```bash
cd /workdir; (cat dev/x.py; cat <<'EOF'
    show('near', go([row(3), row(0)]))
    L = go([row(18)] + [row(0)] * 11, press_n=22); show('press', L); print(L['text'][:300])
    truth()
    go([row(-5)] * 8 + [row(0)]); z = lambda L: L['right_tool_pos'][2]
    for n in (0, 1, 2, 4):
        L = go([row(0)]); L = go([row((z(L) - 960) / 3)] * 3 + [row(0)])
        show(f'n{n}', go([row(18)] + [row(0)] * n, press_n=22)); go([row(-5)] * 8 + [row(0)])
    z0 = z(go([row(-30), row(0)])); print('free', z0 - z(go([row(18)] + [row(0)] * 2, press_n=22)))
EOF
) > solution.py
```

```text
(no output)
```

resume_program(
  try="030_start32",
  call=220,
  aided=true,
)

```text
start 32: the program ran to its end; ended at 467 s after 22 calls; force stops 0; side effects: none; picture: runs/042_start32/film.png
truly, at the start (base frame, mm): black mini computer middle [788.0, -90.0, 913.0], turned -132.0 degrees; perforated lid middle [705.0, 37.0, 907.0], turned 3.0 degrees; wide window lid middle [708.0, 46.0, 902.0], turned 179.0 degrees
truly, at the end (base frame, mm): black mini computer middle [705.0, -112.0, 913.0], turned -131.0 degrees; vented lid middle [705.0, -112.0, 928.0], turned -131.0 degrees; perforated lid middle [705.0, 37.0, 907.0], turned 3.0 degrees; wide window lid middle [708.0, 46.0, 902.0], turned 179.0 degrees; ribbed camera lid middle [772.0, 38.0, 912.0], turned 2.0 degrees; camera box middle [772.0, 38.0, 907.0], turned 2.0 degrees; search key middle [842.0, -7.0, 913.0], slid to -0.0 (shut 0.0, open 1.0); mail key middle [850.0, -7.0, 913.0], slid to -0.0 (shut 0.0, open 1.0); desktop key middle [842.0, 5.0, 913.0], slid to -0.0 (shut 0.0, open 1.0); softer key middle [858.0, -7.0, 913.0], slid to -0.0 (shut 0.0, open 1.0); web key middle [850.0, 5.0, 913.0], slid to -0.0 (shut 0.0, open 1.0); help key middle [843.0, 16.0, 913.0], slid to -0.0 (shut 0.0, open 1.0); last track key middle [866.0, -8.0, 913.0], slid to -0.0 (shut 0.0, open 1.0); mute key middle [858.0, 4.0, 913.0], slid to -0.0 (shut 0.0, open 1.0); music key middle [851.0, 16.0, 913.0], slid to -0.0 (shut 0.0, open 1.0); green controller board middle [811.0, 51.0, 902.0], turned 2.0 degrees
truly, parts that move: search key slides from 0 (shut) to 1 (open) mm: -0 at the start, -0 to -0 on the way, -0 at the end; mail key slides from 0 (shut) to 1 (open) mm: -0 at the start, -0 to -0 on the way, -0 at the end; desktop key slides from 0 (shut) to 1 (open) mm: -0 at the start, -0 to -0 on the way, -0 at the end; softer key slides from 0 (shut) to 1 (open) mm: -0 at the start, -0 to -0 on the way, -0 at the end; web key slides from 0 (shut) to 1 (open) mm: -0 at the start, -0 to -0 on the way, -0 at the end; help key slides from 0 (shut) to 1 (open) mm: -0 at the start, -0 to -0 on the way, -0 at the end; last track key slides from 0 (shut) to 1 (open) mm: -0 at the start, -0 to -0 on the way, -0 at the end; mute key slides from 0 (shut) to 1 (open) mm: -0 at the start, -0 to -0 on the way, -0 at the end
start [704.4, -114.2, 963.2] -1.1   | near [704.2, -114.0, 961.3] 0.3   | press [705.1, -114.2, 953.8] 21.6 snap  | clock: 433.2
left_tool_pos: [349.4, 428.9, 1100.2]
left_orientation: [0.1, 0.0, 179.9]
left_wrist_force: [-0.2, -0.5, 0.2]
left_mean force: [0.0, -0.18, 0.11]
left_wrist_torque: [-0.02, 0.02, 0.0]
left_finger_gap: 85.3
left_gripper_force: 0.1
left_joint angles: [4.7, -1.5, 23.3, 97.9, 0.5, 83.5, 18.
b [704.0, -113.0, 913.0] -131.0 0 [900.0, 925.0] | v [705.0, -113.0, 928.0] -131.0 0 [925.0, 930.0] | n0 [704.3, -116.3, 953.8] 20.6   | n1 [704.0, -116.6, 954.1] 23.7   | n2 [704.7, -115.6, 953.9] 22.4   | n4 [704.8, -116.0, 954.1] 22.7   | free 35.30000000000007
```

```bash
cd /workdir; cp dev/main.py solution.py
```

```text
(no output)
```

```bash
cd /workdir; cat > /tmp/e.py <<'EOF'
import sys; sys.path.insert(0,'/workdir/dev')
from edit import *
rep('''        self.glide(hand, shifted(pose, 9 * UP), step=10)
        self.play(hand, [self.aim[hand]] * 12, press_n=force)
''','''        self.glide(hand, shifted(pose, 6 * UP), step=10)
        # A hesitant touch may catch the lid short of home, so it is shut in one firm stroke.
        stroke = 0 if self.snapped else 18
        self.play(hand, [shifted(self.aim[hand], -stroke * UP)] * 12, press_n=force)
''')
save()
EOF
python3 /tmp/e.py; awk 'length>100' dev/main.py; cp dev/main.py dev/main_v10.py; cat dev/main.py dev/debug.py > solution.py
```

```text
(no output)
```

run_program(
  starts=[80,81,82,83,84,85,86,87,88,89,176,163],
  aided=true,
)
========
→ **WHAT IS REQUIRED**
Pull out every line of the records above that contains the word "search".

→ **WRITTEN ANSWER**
truly, at the end (base frame, mm): black mini computer middle [705.0, -112.0, 913.0], turned -131.0 degrees; vented lid middle [705.0, -112.0, 928.0], turned -131.0 degrees; perforated lid middle [705.0, 37.0, 907.0], turned 3.0 degrees; wide window lid middle [708.0, 46.0, 902.0], turned 179.0 degrees; ribbed camera lid middle [772.0, 38.0, 912.0], turned 2.0 degrees; camera box middle [772.0, 38.0, 907.0], turned 2.0 degrees; search key middle [842.0, -7.0, 913.0], slid to -0.0 (shut 0.0, open 1.0); mail key middle [850.0, -7.0, 913.0], slid to -0.0 (shut 0.0, open 1.0); desktop key middle [842.0, 5.0, 913.0], slid to -0.0 (shut 0.0, open 1.0); softer key middle [858.0, -7.0, 913.0], slid to -0.0 (shut 0.0, open 1.0); web key middle [850.0, 5.0, 913.0], slid to -0.0 (shut 0.0, open 1.0); help key middle [843.0, 16.0, 913.0], slid to -0.0 (shut 0.0, open 1.0); last track key middle [866.0, -8.0, 913.0], slid to -0.0 (shut 0.0, open 1.0); mute key middle [858.0, 4.0, 913.0], slid to -0.0 (shut 0.0, open 1.0); music key middle [851.0, 16.0, 913.0], slid to -0.0 (shut 0.0, open 1.0); green controller board middle [811.0, 51.0, 902.0], turned 2.0 degrees
truly, parts that move: search key slides from 0 (shut) to 1 (open) mm: -0 at the start, -0 to -0 on the way, -0 at the end; mail key slides from 0 (shut) to 1 (open) mm: -0 at the start, -0 to -0 on the way, -0 at the end; desktop key slides from 0 (shut) to 1 (open) mm: -0 at the start, -0 to -0 on the way, -0 at the end; softer key slides from 0 (shut) to 1 (open) mm: -0 at the start, -0 to -0 on the way, -0 at the end; web key slides from 0 (shut) to 1 (open) mm: -0 at the start, -0 to -0 on the way, -0 at the end; help key slides from 0 (shut) to 1 (open) mm: -0 at the start, -0 to -0 on the way, -0 at the end; last track key slides from 0 (shut) to 1 (open) mm: -0 at the start, -0 to -0 on the way, -0 at the end; mute key slides from 0 (shut) to 1 (open) mm: -0 at the start, -0 to -0 on the way, -0 at the end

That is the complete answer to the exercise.